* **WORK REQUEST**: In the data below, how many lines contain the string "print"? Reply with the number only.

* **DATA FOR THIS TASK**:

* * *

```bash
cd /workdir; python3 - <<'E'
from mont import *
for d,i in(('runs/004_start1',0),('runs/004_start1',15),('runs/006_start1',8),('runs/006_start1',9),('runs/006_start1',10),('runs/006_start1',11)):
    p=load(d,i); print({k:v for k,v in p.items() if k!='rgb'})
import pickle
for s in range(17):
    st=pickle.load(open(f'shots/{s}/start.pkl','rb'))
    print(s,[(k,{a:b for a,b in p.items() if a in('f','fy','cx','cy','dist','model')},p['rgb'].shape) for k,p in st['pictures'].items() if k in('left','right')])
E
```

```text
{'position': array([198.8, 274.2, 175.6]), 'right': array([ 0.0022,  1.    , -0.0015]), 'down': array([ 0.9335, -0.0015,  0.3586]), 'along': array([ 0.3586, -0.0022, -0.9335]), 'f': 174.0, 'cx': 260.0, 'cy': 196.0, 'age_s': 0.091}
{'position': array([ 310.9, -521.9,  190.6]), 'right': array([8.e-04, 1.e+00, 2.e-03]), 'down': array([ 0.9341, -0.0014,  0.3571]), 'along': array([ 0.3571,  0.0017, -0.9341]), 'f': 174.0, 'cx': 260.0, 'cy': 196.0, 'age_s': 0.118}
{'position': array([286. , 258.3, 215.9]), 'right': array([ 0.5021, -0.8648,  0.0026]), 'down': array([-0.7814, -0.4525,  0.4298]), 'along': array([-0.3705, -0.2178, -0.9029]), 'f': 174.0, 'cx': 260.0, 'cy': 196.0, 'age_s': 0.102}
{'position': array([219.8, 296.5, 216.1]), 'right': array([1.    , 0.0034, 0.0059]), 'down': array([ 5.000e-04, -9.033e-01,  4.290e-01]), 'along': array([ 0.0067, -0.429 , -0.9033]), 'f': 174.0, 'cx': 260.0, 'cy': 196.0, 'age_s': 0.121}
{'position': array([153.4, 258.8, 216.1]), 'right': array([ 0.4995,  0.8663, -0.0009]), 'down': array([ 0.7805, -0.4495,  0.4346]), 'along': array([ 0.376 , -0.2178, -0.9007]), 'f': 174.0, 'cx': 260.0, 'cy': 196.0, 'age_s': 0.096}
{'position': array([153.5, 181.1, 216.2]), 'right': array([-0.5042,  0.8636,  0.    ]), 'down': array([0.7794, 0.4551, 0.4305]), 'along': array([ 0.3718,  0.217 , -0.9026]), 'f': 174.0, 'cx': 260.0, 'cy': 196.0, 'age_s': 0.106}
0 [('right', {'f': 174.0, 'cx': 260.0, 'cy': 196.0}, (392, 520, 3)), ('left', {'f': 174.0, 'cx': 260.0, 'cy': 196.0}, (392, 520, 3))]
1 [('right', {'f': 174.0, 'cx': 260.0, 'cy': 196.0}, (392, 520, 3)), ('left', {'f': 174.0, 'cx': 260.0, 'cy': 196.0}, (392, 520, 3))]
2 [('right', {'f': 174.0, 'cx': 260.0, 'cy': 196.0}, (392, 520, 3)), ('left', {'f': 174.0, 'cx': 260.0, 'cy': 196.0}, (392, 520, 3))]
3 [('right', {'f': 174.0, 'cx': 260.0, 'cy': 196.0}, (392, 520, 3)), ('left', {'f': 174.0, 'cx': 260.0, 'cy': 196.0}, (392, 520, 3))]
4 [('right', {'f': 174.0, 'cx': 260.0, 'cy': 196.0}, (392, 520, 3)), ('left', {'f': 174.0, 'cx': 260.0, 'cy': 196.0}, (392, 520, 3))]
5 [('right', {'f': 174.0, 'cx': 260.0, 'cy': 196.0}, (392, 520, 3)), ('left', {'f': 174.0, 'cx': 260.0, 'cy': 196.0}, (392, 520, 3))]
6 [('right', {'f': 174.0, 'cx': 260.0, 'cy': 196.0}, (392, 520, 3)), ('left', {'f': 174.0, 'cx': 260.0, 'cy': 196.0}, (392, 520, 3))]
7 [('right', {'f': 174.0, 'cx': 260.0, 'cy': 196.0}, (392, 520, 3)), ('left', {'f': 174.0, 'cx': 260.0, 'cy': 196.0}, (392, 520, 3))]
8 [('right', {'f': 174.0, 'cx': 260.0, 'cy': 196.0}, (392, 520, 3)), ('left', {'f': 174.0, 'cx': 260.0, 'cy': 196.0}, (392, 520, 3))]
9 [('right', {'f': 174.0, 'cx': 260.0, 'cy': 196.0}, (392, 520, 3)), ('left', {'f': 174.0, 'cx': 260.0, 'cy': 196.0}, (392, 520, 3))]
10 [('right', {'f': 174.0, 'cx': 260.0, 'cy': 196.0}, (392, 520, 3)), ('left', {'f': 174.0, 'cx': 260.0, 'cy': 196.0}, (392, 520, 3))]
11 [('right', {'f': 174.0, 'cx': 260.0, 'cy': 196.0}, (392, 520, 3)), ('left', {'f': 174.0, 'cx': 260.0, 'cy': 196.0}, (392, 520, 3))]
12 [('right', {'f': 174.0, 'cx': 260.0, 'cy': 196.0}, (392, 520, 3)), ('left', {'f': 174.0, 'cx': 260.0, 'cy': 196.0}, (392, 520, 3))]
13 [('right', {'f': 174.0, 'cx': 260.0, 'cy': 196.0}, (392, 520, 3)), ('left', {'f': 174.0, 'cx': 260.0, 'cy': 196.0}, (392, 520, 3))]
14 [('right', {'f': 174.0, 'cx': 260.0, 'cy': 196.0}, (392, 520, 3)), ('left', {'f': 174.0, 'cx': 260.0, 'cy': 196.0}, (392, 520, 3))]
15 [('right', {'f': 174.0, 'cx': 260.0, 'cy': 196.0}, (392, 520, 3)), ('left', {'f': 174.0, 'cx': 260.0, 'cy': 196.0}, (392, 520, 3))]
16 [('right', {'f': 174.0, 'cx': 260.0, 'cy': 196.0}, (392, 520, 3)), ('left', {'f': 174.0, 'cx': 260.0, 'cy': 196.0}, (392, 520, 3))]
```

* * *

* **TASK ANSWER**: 2